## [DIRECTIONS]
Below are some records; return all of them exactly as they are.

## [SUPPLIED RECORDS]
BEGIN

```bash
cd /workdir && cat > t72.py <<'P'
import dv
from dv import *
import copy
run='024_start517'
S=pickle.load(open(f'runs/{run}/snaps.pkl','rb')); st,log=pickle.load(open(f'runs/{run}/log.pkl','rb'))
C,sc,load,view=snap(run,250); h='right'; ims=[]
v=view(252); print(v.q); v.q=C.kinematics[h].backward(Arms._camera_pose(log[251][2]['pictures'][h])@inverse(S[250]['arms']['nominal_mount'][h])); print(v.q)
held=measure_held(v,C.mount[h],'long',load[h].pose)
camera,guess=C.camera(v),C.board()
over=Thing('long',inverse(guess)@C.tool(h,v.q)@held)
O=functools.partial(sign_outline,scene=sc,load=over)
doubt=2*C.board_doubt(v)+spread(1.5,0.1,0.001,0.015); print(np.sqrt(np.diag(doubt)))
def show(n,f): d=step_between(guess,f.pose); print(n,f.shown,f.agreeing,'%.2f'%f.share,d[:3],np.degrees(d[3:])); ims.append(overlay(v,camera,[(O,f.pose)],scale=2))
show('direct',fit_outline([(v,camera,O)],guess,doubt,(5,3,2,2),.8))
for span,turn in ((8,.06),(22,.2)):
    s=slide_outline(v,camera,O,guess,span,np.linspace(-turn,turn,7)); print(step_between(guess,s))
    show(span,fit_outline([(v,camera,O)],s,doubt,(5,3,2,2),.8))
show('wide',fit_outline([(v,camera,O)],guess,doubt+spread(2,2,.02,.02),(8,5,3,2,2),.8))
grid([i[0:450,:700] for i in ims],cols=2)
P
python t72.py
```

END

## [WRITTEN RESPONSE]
```bash
cd /workdir && cat > t72.py <<'P'
import dv
from dv import *
import copy
run='024_start517'
S=pickle.load(open(f'runs/{run}/snaps.pkl','rb')); st,log=pickle.load(open(f'runs/{run}/log.pkl','rb'))
C,sc,load,view=snap(run,250); h='right'; ims=[]
v=view(252); print(v.q); v.q=C.kinematics[h].backward(Arms._camera_pose(log[251][2]['pictures'][h])@inverse(S[250]['arms']['nominal_mount'][h])); print(v.q)
held=measure_held(v,C.mount[h],'long',load[h].pose)
camera,guess=C.camera(v),C.board()
over=Thing('long',inverse(guess)@C.tool(h,v.q)@held)
O=functools.partial(sign_outline,scene=sc,load=over)
doubt=2*C.board_doubt(v)+spread(1.5,0.1,0.001,0.015); print(np.sqrt(np.diag(doubt)))
def show(n,f): d=step_between(guess,f.pose); print(n,f.shown,f.agreeing,'%.2f'%f.share,d[:3],np.degrees(d[3:])); ims.append(overlay(v,camera,[(O,f.pose)],scale=2))
show('direct',fit_outline([(v,camera,O)],guess,doubt,(5,3,2,2),.8))
for span,turn in ((8,.06),(22,.2)):
    s=slide_outline(v,camera,O,guess,span,np.linspace(-turn,turn,7)); print(step_between(guess,s))
    show(span,fit_outline([(v,camera,O)],s,doubt,(5,3,2,2),.8))
show('wide',fit_outline([(v,camera,O)],guess,doubt+spread(2,2,.02,.02),(8,5,3,2,2),.8))
grid([i[0:450,:700] for i in ims],cols=2)
P
python t72.py
```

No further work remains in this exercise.